I was nicely surprised when I received the recent Swan River Press edition of The House on the Borderland. The hardcover book itself comes in gorgeous, trippy full-color with a fine-looking dust jacket. It's signed by Alan Moore, Iain Sinclair and John Coulthart. This special edition also contains a signed/numbered "soundtrack CD" by composer Jon Mueller. As an extra surprise, it also came with an envelope containing 3 numbered House on the Borderland/Wm Hope Hodgson postcards, and 2 additional postcards signed by Rosalie Parker and Ray Russell. One of 100 copies. with an embossed Swan River book stamp. Whew! This pic doesn't do it justice, but here it is. Keep an eye on Swan River!

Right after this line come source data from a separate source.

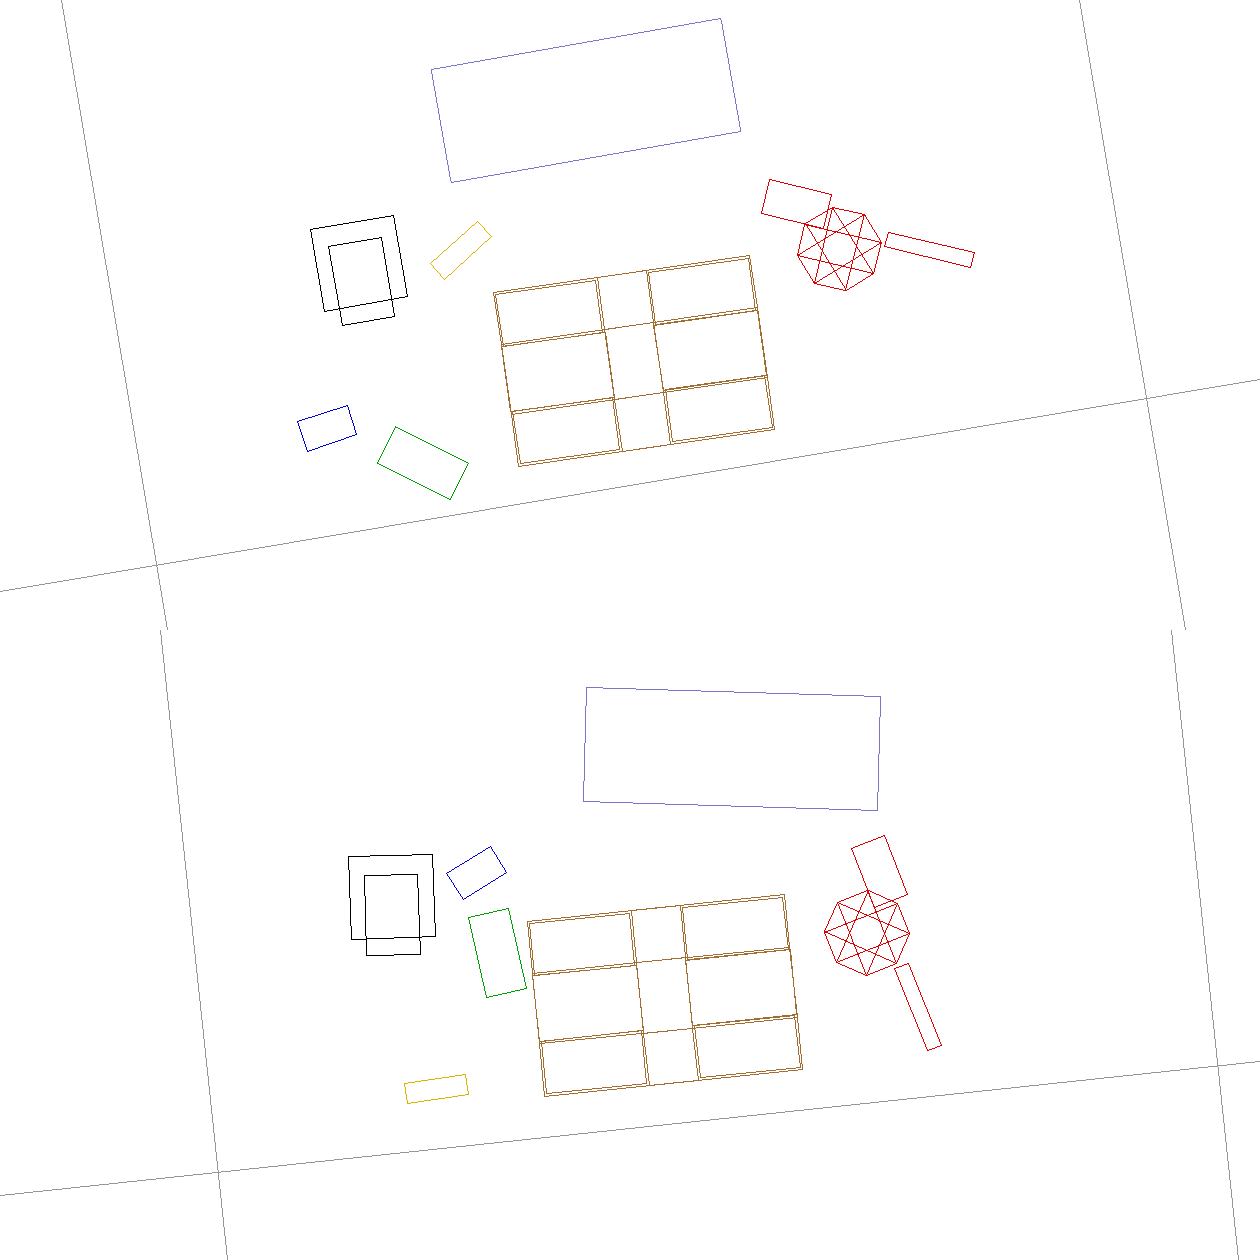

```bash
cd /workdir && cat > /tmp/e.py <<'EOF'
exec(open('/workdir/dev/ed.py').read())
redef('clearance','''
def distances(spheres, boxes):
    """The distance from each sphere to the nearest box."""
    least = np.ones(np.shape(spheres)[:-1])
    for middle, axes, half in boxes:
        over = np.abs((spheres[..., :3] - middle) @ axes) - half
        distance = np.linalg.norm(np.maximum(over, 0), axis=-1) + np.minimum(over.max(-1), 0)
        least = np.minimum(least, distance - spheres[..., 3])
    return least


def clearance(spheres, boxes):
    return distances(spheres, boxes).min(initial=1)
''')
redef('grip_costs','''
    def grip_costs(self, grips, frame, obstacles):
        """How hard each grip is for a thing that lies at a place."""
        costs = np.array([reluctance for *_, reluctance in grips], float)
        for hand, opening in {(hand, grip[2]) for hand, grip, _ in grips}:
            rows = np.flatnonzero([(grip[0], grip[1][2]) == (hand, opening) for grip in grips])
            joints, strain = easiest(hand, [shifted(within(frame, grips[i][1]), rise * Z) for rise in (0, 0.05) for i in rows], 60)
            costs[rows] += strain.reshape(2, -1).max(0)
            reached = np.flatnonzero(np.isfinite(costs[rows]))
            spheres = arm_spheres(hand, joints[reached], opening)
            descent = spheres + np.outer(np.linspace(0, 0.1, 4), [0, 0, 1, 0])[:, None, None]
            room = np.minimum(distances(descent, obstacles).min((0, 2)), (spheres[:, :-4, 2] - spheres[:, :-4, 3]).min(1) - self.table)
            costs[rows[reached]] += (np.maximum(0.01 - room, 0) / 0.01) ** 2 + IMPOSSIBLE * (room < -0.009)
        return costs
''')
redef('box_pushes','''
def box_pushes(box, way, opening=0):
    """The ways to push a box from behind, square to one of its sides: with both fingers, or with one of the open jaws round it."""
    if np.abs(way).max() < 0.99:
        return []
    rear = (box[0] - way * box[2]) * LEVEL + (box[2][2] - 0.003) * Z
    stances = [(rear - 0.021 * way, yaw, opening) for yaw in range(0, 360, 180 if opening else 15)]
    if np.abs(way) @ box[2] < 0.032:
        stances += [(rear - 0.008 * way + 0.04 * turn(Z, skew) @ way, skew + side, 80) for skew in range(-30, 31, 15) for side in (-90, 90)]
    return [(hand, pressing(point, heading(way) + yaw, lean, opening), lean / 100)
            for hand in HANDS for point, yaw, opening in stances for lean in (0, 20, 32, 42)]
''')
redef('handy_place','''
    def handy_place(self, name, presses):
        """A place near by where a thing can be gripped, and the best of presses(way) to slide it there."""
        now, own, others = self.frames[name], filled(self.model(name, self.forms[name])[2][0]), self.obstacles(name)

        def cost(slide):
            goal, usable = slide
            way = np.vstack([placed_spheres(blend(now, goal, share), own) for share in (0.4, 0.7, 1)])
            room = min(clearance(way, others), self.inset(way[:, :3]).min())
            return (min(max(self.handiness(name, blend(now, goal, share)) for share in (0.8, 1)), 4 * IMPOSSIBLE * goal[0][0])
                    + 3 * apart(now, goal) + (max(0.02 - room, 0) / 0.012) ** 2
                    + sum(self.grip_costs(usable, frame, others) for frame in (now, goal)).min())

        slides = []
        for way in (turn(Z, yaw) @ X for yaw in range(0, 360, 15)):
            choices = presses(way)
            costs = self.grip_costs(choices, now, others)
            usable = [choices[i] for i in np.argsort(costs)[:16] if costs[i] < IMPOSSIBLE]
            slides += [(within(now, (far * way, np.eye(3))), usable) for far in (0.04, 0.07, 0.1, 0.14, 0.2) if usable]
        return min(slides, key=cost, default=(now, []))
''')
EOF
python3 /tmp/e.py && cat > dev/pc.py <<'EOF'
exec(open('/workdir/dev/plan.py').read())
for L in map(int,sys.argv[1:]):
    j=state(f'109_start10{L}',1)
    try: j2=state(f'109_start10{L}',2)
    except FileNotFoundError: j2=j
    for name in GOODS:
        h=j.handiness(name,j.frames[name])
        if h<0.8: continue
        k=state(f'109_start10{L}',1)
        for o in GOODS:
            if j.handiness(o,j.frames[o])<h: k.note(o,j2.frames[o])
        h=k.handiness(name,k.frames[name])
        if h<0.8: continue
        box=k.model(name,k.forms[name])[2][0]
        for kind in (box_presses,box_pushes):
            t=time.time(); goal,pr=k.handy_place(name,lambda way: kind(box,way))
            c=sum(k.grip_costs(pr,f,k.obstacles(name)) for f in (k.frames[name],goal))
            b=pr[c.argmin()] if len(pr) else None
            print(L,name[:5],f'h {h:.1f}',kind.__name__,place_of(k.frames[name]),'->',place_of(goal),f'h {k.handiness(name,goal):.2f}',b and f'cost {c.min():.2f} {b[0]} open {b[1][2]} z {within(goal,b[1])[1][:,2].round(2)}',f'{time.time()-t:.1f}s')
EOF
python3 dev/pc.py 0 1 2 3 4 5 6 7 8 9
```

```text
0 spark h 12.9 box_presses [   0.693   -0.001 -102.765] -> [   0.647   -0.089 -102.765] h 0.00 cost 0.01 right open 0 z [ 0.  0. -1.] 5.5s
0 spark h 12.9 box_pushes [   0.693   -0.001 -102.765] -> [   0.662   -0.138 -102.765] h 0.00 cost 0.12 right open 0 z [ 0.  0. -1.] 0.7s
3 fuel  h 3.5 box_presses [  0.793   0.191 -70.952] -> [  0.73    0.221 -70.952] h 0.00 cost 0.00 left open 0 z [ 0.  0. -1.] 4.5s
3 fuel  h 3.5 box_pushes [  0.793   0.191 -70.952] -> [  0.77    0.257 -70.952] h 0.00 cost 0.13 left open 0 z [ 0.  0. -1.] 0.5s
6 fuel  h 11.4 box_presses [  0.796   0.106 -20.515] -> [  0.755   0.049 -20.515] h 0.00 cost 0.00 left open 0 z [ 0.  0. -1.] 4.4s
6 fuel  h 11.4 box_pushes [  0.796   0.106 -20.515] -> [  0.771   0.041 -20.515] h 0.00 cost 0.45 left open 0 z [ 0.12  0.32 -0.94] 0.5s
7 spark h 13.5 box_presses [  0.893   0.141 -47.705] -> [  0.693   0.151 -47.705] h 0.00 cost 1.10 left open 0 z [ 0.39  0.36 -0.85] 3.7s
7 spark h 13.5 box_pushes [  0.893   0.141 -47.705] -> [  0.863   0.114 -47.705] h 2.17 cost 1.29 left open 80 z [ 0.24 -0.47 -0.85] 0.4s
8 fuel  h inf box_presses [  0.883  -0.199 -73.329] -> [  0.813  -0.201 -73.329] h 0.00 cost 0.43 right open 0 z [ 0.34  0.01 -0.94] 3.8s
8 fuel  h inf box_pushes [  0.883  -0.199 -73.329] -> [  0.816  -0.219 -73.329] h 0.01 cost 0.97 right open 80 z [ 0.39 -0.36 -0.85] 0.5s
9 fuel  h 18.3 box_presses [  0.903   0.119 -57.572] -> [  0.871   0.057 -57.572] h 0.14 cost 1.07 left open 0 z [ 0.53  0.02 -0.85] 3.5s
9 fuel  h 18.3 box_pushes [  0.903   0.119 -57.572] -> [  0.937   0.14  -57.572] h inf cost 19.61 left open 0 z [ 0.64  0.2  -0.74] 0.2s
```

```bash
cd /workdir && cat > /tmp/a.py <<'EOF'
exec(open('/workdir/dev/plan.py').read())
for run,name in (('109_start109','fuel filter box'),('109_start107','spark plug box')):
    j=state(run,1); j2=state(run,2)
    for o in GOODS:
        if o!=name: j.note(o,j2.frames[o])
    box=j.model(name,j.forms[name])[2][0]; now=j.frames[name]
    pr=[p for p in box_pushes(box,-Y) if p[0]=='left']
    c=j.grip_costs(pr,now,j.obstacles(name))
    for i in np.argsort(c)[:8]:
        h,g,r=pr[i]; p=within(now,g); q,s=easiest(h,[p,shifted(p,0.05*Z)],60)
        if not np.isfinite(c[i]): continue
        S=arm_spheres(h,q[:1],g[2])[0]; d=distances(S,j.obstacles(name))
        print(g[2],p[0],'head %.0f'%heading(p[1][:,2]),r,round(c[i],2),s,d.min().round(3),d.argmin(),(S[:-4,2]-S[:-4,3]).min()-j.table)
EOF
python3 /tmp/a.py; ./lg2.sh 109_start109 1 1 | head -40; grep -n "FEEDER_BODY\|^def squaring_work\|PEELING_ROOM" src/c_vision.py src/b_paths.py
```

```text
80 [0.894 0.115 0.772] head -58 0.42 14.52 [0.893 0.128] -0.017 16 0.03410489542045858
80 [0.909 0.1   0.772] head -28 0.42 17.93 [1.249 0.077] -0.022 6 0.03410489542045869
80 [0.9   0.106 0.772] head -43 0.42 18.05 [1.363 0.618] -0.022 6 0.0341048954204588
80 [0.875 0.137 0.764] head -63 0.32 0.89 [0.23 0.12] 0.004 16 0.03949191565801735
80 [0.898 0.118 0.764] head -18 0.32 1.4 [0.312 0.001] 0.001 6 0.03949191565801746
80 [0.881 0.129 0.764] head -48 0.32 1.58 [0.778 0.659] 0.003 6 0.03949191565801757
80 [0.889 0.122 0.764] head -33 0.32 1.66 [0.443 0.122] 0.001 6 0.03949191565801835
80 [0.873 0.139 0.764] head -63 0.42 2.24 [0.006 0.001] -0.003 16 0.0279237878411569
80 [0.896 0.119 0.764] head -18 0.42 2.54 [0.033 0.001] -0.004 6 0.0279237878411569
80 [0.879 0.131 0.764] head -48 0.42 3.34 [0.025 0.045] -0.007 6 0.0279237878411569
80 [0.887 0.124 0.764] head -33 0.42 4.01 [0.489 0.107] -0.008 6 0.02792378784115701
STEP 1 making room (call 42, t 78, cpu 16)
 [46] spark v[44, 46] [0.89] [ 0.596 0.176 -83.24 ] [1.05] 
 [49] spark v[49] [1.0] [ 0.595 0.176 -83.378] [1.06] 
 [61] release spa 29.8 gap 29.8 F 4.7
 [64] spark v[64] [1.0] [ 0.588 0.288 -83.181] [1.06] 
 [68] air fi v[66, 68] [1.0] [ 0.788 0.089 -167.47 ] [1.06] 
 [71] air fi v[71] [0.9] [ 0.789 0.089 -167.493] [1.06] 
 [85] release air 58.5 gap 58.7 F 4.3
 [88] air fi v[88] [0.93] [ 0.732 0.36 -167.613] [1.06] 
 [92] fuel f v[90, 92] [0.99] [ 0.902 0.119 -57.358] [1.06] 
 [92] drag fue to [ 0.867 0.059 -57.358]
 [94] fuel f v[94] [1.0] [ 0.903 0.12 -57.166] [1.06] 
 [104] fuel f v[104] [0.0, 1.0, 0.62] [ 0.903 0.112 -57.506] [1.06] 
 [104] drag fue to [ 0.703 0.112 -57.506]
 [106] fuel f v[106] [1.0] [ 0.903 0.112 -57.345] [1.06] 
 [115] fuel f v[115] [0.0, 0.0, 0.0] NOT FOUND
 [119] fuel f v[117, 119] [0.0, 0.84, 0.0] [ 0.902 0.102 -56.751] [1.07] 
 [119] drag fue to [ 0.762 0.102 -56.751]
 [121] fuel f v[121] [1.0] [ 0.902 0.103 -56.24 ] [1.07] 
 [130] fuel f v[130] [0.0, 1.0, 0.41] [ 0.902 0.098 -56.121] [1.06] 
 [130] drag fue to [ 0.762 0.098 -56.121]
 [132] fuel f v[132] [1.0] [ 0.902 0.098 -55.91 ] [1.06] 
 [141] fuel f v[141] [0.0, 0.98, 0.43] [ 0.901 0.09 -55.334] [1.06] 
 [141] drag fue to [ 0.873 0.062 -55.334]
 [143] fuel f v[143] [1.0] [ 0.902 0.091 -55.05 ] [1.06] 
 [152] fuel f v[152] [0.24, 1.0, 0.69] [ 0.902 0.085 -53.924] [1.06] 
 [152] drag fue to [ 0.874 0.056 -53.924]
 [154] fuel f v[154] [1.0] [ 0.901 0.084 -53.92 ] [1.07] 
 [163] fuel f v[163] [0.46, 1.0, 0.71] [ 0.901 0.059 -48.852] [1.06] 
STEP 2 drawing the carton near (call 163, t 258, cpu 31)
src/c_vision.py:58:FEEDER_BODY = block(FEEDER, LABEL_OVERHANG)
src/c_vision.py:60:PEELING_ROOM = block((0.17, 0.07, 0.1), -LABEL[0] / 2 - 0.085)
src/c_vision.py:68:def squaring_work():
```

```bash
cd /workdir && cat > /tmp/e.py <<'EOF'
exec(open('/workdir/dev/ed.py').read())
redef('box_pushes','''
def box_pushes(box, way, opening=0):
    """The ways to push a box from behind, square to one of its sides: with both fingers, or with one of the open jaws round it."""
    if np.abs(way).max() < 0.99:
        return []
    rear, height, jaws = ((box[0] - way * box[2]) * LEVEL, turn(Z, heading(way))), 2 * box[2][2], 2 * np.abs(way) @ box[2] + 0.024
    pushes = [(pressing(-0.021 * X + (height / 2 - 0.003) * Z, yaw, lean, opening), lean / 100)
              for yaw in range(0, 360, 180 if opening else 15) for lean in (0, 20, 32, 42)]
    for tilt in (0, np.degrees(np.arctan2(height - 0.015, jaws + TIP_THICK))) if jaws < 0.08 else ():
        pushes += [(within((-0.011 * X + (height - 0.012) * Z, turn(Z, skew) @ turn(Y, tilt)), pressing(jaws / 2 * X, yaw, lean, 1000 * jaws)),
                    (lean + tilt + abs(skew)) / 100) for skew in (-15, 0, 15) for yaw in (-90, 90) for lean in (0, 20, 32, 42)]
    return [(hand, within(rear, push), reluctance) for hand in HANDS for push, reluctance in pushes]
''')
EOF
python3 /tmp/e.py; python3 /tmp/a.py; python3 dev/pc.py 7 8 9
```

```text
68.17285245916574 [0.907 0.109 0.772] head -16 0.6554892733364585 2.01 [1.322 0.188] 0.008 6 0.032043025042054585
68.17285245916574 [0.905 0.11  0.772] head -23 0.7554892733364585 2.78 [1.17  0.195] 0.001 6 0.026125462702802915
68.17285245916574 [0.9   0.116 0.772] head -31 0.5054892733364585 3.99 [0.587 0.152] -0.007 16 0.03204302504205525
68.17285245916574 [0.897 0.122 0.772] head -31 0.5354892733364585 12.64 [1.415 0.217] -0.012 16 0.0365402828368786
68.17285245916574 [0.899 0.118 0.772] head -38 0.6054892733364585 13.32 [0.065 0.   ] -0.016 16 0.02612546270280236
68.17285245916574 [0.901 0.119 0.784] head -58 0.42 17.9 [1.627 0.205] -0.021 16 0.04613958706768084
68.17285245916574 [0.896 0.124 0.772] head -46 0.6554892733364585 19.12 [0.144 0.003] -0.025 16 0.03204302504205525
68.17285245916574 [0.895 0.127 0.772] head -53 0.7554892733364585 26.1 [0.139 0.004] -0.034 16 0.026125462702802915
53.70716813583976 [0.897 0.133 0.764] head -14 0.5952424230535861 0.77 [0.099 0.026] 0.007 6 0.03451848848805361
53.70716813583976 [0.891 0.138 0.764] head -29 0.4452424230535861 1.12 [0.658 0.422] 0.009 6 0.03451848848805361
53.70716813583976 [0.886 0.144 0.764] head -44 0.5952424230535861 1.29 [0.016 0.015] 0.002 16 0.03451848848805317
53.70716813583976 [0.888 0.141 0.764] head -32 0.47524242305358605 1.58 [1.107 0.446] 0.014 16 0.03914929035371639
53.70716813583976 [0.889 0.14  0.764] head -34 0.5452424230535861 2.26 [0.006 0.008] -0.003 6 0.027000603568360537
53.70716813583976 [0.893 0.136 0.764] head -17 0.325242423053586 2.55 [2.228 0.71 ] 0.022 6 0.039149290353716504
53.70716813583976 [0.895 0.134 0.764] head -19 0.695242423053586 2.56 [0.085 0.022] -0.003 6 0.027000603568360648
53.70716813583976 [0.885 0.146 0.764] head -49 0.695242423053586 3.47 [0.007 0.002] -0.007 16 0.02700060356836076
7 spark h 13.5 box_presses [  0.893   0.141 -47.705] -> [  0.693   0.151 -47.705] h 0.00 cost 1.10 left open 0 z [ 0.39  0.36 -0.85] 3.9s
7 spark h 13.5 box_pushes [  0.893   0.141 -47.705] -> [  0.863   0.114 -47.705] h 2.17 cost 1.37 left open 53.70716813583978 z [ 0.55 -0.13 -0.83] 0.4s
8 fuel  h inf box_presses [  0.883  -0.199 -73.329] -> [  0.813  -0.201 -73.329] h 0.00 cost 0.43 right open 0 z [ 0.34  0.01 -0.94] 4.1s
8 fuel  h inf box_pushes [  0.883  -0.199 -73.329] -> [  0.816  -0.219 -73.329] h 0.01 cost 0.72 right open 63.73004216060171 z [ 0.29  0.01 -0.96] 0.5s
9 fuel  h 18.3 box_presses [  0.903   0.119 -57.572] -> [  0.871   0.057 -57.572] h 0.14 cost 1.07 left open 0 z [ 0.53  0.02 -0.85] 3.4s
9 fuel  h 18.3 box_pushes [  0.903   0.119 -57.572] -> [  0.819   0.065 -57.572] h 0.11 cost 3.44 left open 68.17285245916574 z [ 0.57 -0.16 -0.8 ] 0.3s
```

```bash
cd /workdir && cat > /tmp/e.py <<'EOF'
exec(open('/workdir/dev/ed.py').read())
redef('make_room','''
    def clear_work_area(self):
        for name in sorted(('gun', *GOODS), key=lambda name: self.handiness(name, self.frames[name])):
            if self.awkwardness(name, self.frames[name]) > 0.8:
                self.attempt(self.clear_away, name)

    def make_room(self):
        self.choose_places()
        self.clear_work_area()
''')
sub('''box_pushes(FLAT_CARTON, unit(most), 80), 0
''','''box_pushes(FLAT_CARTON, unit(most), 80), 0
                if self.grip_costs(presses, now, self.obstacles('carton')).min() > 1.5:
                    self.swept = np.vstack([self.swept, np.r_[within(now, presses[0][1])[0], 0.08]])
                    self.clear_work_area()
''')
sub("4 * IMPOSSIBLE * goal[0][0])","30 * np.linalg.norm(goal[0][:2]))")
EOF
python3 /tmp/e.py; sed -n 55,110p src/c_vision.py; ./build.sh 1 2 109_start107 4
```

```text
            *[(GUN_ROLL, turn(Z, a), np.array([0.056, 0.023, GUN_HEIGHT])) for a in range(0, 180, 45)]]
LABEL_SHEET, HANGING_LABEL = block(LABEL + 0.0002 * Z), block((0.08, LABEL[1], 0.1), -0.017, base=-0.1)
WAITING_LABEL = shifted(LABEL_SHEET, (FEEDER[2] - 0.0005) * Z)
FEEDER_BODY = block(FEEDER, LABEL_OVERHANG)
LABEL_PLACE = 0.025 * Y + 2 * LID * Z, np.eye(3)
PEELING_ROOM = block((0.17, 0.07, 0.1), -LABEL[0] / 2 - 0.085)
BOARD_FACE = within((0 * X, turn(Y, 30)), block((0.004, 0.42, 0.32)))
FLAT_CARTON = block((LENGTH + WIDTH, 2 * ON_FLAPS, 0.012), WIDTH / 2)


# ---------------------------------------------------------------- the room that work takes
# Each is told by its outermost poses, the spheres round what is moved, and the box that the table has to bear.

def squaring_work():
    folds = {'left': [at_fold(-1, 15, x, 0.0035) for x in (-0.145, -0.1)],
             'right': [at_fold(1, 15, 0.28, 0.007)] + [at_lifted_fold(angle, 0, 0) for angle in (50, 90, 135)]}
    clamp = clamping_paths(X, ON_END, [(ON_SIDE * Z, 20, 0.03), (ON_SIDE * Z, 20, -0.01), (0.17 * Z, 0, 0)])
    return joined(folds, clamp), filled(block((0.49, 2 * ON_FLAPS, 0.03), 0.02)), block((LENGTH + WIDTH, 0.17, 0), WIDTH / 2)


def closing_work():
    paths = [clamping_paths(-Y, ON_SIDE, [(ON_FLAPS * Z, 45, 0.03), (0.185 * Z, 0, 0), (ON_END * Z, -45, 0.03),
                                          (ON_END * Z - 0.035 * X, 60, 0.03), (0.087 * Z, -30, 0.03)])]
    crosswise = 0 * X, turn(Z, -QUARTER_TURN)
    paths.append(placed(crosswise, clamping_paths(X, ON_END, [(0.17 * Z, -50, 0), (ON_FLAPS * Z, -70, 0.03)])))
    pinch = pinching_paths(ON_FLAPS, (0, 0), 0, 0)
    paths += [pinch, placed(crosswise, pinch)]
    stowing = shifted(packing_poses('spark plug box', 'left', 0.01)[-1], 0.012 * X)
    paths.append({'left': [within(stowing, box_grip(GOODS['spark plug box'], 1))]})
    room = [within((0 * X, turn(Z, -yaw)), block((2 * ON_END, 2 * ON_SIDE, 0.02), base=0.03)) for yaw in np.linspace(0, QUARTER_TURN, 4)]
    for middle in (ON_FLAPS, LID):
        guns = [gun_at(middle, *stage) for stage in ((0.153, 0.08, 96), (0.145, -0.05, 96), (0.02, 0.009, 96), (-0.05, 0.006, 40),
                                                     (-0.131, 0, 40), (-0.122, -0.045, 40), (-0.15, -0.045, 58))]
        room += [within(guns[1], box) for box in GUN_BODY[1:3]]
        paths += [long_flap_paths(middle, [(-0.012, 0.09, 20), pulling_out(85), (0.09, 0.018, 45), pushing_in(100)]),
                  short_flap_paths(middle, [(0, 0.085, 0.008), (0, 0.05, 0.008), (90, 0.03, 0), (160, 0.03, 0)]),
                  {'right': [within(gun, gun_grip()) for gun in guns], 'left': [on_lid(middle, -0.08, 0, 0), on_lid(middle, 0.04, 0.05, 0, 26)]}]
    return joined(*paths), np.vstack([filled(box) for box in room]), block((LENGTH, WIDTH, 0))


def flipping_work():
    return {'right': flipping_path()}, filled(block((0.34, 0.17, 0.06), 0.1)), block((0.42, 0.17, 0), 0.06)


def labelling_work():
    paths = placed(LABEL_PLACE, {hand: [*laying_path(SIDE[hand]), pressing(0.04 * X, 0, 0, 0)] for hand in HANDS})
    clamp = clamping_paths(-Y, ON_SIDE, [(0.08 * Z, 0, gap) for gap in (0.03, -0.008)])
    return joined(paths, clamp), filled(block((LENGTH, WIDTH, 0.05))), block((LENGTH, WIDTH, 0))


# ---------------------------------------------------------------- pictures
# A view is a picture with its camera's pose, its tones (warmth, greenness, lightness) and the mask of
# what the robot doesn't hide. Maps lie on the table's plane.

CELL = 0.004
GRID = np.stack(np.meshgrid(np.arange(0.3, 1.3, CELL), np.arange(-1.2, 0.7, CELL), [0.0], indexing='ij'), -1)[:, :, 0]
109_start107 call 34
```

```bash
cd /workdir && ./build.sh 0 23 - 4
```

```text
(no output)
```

http://www.swanriverpress.ie/

77elenchus
Abr 24, 2018, 8:37 pm

I'm a recent Sinclair fan, curious what he has to say in his afterword.

78semdetenebre
Abr 24, 2018, 9:17 pm

Just noticed that the SR site has a brief yet interesting interview with Coulthart and Mueller. Too bad it doesn't include Sinclair!

http://swanriverpress.ie/interview_borderland.html

79semdetenebre
Editado: Abr 11, 2019, 9:06 am

Interesting signed Ligotti limited up for pre-order at Borderlands Press. Part of their "Little Book" series. This one is all interviews.

https://tinyurl.com/yyzk7yhh



80semdetenebre
Editado: Abr 11, 2019, 9:23 am

Haffner Press has announced a 2-vol The Complete John the Balladeer which collects not only all of the short stories but also the five novels which were published from 1979-1982!!!! Check out the link, which mentions an enticing bonus chapbook. While you're at it, simply poke around on the Haffner Press website and prepare to drool.

http://www.haffnerpress.com/book/the-complete-john-the-balladeer/

81scratchpad
Abr 12, 2019, 5:09 am

I put in an order with Hippocampus Press on 11 March and it was shipped 2 days ago - that’s more than 4 weeks and is yet to be delivered (their stated shipping times are 2-3 weeks). I have bought books from many sellers and have never encountered a delay like this. If there are any HP customers out there what is your experience? Unless a book is a must-have I am unlikely to buy from them again.

82paradoxosalpha
Editado: Abr 12, 2019, 9:30 am

>81 scratchpad:

That's 20th-century fulfillment velocity, i.e. before Amazon put the screws to all their competition. "Allow 6-8 weeks" used to be typical, permitting publishers to batch orders and do shipping once or twice a month.

83semdetenebre
Abr 12, 2019, 10:04 am

>82 paradoxosalpha:

Yep.

>81 scratchpad:

I'd email Hippocampus Press and ask them. Never had any issues with them myself.

84semdetenebre
Editado: Jul 1, 2019, 2:34 pm

Just received a copy of Frozen Hell from Wildside Press. It's a recently discovered, longer version of John W. Campbell's classic "Who Goes There?" With some nice illustrations by Bob Eggleton. You can find it in various formats on Amazon.

85semdetenebre
Jul 1, 2019, 9:51 am

Borderlands Press continues its wonderful Little Books series with A Little Purple Book of Phantasies by Gahan Wilson. I'm really looking forward to it.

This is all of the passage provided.